We should remember that we're no different from them, and placed under similar strains would probably generate the same kind of evil.

I see your point, and I think I agree, but it's worth thinking it out further. Put in the same situation, we might well do the same thing. Yet isn't something of our own "situation" in fact "us" -- what we believe, aspire to and fear? How do you separate out who we are from our history? And if we have a greater consciousness of evil wouldn't that make us in some way "better" than people were then?

I don't know. It's a big "if," but if some people are more aware of the possibilities of genocide, it may mean that humanity has learned something. It would be arrogant to pride ourselves on advantages that we didn't earn ourselves, but I wonder if the "no better" or "no different" idea doesn't encourage moral relativism. Maybe the problem is that in a crunch, when it matters, we can't be counted on to have learned or improved our character, any more than the Harvard men of 1934 could.

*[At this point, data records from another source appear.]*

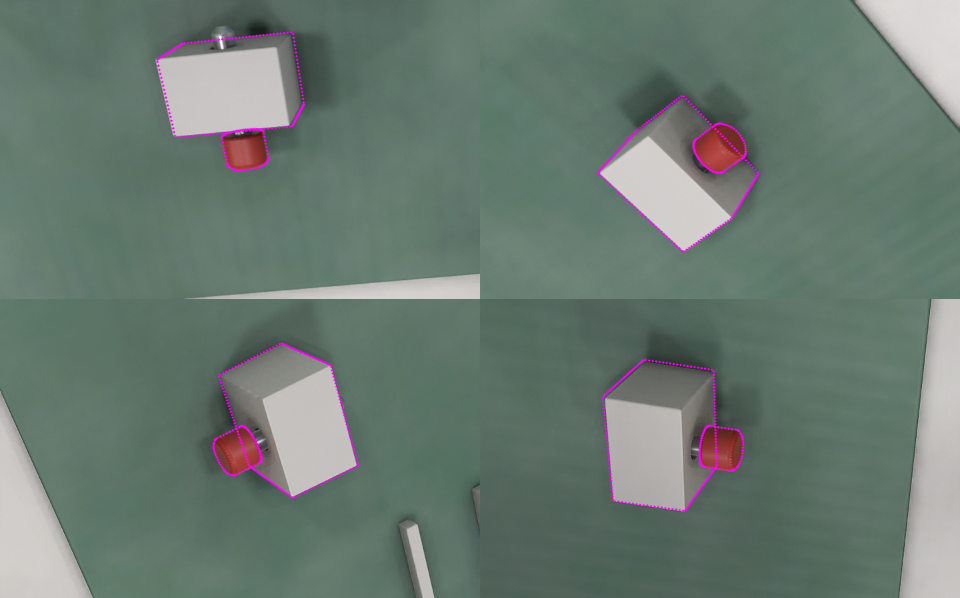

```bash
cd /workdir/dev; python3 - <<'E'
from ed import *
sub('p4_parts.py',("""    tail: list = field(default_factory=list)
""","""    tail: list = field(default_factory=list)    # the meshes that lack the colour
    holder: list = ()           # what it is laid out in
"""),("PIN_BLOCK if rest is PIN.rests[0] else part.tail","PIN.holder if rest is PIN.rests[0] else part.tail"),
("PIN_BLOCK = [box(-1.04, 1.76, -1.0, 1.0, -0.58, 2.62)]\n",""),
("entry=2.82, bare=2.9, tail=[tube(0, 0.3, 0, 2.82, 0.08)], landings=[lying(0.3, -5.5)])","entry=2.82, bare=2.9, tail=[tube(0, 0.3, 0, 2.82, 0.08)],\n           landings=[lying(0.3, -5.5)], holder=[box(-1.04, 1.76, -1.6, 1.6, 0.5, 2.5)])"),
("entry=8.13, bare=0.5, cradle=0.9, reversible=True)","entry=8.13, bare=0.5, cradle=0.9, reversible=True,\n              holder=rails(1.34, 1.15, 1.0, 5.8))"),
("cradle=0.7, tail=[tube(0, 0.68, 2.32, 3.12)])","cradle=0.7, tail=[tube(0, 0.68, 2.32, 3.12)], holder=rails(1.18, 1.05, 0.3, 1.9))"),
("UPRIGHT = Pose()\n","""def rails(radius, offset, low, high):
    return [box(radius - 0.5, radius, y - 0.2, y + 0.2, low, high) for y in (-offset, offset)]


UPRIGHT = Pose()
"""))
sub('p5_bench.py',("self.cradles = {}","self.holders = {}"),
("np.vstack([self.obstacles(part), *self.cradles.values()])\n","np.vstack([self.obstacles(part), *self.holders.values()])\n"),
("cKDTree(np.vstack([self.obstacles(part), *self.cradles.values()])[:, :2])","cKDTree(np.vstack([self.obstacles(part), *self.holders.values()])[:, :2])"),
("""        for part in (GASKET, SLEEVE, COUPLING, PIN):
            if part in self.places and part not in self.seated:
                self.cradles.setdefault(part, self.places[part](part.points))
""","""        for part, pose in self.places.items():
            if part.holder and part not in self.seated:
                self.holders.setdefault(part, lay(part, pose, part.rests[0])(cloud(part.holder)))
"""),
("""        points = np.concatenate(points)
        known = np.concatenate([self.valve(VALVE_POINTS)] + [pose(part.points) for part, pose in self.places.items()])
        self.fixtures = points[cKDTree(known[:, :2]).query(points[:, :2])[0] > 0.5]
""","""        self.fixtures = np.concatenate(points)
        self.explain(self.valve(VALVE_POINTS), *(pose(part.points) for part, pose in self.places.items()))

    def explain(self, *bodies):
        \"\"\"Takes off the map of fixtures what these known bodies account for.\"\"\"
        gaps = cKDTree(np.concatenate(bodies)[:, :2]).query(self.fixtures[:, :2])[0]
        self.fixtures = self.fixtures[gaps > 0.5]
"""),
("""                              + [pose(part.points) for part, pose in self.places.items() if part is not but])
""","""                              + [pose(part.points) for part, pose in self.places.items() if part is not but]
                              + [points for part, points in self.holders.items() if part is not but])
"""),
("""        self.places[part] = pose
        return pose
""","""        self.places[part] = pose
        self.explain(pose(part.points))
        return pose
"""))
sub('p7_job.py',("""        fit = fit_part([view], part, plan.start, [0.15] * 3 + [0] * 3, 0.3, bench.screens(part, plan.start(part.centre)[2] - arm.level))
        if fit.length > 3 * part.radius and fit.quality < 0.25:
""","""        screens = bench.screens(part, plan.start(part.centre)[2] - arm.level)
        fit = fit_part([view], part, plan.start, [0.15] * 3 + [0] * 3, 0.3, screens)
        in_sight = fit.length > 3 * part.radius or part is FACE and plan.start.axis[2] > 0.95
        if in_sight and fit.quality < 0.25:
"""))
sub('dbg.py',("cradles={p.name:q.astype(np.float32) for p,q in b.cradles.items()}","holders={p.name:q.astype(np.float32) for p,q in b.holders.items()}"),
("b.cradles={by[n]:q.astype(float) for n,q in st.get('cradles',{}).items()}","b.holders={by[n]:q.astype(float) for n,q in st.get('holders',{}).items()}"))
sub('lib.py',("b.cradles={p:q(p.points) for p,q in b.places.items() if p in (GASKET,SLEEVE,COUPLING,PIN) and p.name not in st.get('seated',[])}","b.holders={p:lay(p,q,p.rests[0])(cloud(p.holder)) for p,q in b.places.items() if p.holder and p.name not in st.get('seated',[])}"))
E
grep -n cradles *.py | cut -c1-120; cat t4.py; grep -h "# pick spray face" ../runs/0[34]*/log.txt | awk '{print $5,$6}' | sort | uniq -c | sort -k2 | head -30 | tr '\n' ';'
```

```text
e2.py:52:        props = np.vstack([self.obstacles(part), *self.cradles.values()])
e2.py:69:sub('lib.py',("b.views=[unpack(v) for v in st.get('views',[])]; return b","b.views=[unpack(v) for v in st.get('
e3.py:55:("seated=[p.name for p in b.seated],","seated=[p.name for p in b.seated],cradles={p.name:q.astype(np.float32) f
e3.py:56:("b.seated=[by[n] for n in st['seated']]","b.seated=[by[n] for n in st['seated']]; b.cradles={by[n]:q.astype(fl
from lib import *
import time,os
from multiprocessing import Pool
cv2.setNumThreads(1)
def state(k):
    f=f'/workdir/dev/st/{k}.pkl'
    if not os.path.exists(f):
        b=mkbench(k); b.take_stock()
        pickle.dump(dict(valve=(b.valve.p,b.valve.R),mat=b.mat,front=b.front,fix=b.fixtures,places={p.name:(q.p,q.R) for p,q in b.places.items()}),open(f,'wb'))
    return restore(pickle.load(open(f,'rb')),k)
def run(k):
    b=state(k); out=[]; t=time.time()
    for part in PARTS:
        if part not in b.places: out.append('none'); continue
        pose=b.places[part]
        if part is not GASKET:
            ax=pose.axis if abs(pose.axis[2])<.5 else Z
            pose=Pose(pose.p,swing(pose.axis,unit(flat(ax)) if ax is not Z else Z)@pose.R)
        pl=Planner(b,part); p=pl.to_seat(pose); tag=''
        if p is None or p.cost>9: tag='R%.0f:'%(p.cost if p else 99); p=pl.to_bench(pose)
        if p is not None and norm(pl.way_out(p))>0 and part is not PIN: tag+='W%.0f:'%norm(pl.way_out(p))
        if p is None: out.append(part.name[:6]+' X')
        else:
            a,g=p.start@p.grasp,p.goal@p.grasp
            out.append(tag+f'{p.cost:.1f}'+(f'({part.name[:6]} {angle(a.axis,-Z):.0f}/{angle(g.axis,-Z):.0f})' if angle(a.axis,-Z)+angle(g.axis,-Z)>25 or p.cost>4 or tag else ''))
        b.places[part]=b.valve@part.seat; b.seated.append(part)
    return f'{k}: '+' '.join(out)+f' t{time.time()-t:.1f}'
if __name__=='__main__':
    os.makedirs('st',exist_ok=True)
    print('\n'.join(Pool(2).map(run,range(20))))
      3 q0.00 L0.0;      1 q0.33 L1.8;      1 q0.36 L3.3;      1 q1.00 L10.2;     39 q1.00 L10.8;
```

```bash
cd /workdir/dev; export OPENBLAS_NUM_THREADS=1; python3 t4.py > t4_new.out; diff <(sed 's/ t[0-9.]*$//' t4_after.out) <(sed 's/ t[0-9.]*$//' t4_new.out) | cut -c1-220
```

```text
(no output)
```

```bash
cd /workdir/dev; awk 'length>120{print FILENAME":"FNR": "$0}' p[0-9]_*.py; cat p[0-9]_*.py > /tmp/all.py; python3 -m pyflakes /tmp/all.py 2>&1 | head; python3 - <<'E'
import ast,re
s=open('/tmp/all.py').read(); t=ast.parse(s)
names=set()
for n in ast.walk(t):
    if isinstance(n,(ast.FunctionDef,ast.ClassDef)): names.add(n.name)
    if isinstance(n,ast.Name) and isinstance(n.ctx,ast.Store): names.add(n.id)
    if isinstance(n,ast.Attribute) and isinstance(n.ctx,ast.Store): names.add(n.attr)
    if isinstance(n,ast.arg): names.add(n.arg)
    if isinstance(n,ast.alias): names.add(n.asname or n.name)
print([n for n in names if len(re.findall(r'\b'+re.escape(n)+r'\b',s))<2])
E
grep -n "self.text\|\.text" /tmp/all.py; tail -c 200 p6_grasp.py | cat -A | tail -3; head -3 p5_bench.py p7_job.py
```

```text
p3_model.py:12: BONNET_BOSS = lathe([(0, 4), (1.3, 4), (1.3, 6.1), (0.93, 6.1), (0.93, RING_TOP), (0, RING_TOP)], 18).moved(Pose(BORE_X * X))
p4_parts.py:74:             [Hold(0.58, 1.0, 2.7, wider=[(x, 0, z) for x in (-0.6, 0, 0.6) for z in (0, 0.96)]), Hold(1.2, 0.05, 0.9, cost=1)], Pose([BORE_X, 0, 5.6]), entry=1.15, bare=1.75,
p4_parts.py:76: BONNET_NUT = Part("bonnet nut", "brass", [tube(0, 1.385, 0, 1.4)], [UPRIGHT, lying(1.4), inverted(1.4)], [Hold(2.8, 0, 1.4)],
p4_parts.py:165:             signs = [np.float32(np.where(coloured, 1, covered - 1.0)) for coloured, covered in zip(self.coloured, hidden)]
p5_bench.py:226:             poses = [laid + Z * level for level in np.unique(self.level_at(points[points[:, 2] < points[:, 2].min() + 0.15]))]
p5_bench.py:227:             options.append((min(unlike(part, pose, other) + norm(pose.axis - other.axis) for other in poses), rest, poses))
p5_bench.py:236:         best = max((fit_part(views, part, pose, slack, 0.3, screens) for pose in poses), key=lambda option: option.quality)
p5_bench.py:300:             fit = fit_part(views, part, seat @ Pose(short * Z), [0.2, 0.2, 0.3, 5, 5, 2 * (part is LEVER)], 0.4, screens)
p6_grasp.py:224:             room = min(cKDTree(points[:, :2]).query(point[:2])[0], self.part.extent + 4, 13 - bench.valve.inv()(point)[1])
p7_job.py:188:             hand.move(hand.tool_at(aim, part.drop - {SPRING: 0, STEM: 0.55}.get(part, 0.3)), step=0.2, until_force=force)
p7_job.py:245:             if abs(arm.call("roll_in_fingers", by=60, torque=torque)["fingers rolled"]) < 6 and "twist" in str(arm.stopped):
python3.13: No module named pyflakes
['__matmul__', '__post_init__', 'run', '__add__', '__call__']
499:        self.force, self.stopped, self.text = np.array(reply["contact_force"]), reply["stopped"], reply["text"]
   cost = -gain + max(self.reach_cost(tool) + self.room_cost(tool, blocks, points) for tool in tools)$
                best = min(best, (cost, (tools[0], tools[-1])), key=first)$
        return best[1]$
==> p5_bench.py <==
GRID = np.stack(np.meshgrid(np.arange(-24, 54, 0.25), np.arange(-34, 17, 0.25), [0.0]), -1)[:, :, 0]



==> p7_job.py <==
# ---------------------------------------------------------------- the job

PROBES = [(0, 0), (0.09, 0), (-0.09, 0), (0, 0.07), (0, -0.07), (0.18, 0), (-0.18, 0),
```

Again, I don't know.

Kudos to those who saw fit to protest in 1934, and this is a fascinating historical find, but dragging it up again after seventy years to discredit "Harvard" looks like a low blow, and a silly one. The great board game in which we try to discredit people for things that happened before they were born is of little use.

To be sure, there were right choices and wrong ones at the time, but we have a knowledge that people at the time didn't have that turns up the contrast on things, so that small acts of courage or cowardice come out looking much starker and less ambiguous than they did at the time, and questions that seemed local or marginal come to have a universal and absolute significance.

Our own age has made its own compromises with evil, and without past examples like that of the 1940s, who's to say that our choices would have been better than they were? If we are better, it's because others made some of our mistakes for us.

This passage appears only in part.